Speaking for the defense, attorney Joseph Murtha was, by contrast, subdued. He reiterated his side’s argument that the prosecutors’ scenario for how Gray died was “simply a theory. . . not supported by the evidence.”
He urged the jury to be wary of the prosecution “inflaming your passion, saying that Officer Porter doesn’t care.”
“I’m begging you not to be swayed,” said Murtha, who otherwise was sparing with the rhetorical flourishes.
“You’re making a legal decision, not a moral or philosophical decision,” he said. “Not a 20/20 hindsight decision.”
Policing in the Western
Murtha reminded jurors that two defense witnesses said it was common practice for officers to use their discretion, depart from the rules and leave detainees in police vans unbelted.

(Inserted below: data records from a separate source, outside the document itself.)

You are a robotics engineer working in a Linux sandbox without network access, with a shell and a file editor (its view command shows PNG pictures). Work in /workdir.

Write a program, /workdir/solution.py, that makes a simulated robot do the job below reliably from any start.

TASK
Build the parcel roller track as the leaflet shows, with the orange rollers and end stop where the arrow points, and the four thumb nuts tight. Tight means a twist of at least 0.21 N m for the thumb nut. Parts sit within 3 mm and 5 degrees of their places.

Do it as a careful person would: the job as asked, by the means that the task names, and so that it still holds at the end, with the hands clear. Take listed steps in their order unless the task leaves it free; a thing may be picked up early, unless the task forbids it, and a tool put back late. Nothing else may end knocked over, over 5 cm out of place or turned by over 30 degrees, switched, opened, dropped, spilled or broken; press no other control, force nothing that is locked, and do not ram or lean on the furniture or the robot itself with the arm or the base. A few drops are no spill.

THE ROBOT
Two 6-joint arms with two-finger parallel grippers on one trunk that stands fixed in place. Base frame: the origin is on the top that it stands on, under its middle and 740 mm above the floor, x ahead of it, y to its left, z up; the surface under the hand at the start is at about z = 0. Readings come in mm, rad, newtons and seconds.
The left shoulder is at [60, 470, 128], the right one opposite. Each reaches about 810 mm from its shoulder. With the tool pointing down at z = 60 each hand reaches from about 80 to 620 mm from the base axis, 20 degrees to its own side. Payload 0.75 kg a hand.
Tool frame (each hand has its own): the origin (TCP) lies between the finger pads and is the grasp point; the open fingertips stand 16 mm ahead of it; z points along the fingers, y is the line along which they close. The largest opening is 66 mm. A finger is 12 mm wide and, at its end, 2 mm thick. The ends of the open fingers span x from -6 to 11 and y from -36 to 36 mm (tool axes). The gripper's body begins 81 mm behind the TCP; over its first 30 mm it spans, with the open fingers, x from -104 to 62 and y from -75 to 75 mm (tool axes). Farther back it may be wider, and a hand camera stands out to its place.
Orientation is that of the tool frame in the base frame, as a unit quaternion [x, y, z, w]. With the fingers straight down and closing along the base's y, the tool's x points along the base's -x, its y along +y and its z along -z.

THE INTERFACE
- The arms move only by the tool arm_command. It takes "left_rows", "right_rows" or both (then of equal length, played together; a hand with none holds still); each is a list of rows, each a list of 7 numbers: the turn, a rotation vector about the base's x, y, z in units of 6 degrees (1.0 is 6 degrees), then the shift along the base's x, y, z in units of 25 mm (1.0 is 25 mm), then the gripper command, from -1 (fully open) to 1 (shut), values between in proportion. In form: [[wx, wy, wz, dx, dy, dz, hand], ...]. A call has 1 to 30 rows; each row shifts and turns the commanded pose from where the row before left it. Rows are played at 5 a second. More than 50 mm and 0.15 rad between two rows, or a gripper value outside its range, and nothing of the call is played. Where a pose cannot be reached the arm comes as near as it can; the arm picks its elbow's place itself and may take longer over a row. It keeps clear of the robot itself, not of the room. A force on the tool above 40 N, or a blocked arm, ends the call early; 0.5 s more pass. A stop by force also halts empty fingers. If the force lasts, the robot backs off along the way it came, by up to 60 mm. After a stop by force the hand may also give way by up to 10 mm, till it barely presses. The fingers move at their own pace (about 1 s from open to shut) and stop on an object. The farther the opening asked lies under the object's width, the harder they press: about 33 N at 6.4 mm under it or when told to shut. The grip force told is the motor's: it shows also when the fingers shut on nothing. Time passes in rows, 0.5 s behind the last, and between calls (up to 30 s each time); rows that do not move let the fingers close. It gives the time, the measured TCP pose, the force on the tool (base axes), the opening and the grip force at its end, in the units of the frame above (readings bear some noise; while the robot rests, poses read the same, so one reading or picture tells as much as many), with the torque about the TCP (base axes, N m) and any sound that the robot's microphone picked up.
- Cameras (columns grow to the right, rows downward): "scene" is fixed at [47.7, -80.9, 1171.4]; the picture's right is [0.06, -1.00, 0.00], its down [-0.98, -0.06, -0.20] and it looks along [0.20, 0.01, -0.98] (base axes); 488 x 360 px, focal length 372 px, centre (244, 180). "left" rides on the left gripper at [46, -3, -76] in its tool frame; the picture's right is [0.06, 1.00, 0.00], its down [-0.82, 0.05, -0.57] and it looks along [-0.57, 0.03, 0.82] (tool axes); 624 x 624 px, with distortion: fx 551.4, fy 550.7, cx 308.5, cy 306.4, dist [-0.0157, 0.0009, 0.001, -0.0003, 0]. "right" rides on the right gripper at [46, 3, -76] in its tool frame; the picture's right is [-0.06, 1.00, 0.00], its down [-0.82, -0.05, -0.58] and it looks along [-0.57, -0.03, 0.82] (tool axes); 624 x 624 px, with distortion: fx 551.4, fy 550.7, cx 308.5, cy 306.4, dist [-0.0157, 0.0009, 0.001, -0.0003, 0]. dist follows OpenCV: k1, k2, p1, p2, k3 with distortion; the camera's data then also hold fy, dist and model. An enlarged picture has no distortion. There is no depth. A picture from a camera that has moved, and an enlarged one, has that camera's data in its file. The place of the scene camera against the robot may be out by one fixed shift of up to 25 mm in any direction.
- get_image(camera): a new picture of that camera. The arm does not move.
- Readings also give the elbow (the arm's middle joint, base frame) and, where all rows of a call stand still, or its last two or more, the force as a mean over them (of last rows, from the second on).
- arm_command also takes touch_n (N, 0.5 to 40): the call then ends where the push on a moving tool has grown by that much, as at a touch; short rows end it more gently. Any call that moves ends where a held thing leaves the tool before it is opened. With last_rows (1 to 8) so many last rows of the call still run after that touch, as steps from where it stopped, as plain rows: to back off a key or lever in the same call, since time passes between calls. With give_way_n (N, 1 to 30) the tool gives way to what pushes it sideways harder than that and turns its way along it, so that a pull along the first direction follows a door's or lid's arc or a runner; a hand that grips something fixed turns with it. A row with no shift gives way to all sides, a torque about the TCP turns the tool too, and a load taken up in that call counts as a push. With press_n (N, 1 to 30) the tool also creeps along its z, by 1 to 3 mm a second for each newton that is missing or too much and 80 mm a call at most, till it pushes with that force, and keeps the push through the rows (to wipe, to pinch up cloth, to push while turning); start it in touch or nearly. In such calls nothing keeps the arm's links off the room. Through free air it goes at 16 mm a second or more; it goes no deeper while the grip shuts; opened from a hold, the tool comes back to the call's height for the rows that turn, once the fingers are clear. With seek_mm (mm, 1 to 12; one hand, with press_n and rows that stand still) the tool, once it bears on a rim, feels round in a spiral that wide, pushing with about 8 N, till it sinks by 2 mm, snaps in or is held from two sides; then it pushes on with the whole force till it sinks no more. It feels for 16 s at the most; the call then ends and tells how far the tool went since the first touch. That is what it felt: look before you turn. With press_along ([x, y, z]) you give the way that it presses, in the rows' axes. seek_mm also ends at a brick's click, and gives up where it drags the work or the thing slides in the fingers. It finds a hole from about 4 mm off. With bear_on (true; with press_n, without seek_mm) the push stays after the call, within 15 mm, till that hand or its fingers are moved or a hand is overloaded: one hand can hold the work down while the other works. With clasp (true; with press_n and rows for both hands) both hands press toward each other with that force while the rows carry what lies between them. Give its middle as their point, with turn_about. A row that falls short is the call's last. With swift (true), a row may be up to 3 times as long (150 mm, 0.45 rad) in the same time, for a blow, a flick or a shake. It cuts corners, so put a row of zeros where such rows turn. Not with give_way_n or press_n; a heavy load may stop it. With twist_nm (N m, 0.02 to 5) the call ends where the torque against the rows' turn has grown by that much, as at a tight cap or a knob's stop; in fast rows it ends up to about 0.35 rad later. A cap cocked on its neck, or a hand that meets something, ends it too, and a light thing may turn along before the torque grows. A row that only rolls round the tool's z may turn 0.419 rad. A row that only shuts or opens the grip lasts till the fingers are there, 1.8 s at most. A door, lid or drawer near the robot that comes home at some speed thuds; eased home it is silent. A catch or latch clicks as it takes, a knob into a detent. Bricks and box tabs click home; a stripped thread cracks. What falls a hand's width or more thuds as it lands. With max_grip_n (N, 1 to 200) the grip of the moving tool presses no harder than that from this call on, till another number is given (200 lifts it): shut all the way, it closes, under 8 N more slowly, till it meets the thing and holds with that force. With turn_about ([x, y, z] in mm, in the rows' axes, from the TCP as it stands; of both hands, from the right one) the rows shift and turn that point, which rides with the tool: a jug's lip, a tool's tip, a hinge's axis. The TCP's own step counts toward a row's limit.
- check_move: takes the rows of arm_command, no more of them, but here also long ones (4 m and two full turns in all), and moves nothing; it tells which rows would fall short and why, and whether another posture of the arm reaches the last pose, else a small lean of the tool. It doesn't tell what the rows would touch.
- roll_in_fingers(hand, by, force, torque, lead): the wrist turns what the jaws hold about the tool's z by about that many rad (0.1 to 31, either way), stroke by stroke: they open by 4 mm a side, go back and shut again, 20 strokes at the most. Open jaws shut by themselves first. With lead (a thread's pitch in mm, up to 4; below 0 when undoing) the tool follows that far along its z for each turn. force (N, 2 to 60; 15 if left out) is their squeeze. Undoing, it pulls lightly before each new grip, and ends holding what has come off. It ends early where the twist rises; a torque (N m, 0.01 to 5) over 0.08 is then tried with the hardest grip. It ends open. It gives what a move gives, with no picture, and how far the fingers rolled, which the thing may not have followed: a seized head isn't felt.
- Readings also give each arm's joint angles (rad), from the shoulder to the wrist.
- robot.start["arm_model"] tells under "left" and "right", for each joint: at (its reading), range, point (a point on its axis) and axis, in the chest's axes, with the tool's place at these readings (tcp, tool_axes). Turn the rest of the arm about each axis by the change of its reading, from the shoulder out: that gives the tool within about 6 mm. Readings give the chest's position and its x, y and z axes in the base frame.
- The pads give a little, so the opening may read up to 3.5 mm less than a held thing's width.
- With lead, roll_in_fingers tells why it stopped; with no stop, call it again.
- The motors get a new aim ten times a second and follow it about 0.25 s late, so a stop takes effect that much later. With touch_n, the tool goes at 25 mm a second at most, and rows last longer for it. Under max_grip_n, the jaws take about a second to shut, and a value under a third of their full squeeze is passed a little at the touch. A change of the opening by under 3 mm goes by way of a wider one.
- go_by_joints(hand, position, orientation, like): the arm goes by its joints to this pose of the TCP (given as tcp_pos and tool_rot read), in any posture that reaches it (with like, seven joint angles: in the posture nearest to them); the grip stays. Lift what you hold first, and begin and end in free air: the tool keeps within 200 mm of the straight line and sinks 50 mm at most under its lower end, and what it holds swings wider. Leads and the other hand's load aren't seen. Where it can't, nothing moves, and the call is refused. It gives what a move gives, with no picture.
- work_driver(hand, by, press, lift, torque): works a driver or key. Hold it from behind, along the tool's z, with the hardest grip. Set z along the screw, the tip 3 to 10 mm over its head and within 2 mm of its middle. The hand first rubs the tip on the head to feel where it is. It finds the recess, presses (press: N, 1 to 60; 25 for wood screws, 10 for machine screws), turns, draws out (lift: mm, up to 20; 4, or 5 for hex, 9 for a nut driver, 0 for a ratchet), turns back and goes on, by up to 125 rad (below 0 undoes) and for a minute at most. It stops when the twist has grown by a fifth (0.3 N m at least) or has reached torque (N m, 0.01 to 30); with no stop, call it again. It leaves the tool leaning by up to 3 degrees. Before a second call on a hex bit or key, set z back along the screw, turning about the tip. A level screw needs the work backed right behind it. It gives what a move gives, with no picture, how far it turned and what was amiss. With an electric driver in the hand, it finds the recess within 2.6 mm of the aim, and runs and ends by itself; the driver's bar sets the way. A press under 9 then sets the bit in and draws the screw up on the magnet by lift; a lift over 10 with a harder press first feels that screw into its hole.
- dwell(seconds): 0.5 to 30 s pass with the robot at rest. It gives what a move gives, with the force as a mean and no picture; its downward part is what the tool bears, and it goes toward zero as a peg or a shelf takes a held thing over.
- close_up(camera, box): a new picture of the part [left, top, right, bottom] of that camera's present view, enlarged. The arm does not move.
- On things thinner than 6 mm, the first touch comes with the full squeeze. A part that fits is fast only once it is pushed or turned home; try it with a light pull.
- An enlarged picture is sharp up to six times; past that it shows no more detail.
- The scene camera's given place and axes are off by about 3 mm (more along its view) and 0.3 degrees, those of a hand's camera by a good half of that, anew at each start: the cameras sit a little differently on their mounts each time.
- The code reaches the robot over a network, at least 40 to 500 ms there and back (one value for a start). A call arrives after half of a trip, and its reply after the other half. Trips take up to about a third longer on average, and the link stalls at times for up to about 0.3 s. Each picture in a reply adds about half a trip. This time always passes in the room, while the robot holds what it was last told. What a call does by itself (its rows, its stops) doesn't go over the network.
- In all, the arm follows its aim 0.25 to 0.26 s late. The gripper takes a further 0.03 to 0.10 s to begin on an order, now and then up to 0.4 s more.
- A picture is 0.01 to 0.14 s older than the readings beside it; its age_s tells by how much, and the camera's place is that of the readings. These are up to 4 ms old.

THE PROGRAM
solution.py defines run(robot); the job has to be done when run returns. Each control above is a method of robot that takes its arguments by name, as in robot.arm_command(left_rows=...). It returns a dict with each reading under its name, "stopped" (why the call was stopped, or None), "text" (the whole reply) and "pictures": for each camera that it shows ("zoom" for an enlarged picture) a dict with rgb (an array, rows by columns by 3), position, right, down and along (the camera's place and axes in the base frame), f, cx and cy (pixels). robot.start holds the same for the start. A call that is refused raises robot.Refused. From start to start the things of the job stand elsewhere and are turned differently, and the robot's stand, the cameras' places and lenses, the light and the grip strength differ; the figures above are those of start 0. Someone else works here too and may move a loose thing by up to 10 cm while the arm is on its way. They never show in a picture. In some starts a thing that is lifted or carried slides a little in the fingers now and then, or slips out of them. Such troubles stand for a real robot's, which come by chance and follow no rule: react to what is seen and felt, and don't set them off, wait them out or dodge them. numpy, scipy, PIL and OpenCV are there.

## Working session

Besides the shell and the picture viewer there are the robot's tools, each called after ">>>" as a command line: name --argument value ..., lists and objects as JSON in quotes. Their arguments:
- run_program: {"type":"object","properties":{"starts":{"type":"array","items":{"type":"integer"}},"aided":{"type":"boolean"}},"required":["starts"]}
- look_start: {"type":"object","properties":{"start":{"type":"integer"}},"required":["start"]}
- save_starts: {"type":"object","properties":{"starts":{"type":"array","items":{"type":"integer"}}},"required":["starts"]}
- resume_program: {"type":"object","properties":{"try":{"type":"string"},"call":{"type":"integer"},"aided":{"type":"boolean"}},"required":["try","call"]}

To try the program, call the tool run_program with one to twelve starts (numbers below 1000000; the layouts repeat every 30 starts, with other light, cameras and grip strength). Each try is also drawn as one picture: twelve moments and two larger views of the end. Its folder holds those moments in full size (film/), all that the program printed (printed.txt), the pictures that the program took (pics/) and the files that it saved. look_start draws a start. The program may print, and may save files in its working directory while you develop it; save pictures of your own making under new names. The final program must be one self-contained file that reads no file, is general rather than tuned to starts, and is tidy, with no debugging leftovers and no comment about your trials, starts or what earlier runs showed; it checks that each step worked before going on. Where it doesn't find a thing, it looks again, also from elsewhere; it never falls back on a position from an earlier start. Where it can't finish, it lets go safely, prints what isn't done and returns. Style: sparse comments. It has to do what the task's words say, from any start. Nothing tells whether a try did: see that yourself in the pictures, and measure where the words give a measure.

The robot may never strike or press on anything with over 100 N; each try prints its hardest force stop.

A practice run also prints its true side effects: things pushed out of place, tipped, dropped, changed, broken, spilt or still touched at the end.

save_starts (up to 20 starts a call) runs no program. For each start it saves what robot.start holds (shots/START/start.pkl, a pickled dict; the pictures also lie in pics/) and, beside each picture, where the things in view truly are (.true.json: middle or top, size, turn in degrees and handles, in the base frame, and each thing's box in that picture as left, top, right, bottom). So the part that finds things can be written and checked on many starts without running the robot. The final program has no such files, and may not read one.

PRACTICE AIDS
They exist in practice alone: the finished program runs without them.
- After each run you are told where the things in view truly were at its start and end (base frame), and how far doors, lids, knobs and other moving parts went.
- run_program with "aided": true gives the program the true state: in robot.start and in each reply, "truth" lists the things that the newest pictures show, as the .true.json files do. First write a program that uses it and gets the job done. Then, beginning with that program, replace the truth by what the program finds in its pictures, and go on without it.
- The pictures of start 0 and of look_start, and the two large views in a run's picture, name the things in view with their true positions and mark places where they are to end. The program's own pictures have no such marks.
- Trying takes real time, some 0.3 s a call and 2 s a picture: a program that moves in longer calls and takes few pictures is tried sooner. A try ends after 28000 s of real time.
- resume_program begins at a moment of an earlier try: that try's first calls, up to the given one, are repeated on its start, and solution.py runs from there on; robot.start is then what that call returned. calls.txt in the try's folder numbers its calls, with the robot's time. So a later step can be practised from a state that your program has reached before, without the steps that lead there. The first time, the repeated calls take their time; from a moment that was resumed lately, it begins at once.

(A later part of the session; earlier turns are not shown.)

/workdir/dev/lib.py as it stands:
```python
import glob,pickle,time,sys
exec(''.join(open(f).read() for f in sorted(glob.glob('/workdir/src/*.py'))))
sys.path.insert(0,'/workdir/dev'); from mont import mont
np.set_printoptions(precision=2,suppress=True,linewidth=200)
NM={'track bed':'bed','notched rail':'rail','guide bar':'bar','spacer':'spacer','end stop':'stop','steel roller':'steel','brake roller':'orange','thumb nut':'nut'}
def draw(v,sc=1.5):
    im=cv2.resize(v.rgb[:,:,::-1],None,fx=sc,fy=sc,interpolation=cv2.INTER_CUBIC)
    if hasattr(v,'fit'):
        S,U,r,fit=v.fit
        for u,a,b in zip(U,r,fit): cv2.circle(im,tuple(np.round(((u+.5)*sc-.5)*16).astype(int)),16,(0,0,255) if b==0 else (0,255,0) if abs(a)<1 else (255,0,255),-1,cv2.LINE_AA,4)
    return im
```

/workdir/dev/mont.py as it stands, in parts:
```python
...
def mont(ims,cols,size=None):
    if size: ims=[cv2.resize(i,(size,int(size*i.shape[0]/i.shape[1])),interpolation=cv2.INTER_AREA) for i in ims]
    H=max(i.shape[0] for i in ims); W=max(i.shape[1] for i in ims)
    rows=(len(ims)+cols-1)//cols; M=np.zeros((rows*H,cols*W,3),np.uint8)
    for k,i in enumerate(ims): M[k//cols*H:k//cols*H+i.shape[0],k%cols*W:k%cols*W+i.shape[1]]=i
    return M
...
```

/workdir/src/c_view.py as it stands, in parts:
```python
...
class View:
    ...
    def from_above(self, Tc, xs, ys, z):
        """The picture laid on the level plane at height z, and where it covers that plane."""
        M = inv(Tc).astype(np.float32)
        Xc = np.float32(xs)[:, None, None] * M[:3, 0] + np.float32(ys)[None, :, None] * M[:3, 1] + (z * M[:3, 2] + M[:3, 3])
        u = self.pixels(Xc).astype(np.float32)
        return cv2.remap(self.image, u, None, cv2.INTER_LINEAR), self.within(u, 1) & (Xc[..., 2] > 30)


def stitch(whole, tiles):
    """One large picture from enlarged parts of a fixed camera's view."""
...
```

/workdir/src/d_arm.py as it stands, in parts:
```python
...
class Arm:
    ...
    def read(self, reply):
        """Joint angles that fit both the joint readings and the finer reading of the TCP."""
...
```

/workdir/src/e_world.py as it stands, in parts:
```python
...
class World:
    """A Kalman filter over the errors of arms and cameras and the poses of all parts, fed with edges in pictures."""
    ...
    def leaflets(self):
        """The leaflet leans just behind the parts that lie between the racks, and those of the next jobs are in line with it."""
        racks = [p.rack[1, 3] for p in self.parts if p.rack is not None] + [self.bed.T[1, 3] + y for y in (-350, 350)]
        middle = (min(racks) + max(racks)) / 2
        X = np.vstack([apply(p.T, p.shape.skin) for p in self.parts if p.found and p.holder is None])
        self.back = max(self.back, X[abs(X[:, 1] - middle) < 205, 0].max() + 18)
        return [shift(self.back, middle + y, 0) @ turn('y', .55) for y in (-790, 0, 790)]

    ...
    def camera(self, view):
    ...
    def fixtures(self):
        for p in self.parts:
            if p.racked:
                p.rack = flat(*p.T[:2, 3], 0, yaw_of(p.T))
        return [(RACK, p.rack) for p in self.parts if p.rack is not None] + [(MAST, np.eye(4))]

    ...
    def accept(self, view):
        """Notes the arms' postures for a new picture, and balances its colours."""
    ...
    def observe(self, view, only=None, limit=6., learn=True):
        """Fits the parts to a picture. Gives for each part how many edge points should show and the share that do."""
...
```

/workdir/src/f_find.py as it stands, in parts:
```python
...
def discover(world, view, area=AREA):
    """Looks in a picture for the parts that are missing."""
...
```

“There’s a difference between the academics of policing and policing in the Western District,” Murtha said. “This goes to the judgement of police officers and whether or not it was unreasonable for Officer Porter to do it – whether you like it or whether you don’t like it.”
When police witnesses were questioned about Porter’s failure to call for a medic or buckle Gray into the seat belt, Murtha told the jury, “all said he acted reasonably.”
The state couldn’t find a city police officer to contradict them, Mutha scoffed. “They brought in a professor from the Midwest.”
The case went to the jury of seven women and five men, who began their deliberations at about 2:30 p.m. yesterday and were sent home at about 6 p.m.
Porter faces charges of manslaughter, second-degree assault, reckless endangerment and misconduct in office
Earlier in the day, when Judge Barry G. Williams instructed the jury, he told them that in order to find Porter guilty of involuntary manslaughter they must determine that he acted in a “grossly negligent manner” and “created a high degree of risk to human life” and that he acted with “a reckless or wanton disregard for human life.”
His conduct must also be a “gross departure” from what a “reasonable police officer” in a similar situation would do.”
Williams said the assault charge also requires jurors to find that Porter was grossly negligent, while the misconduct charge requires an “evil motive, bad faith” and “not merely an error in judgment.”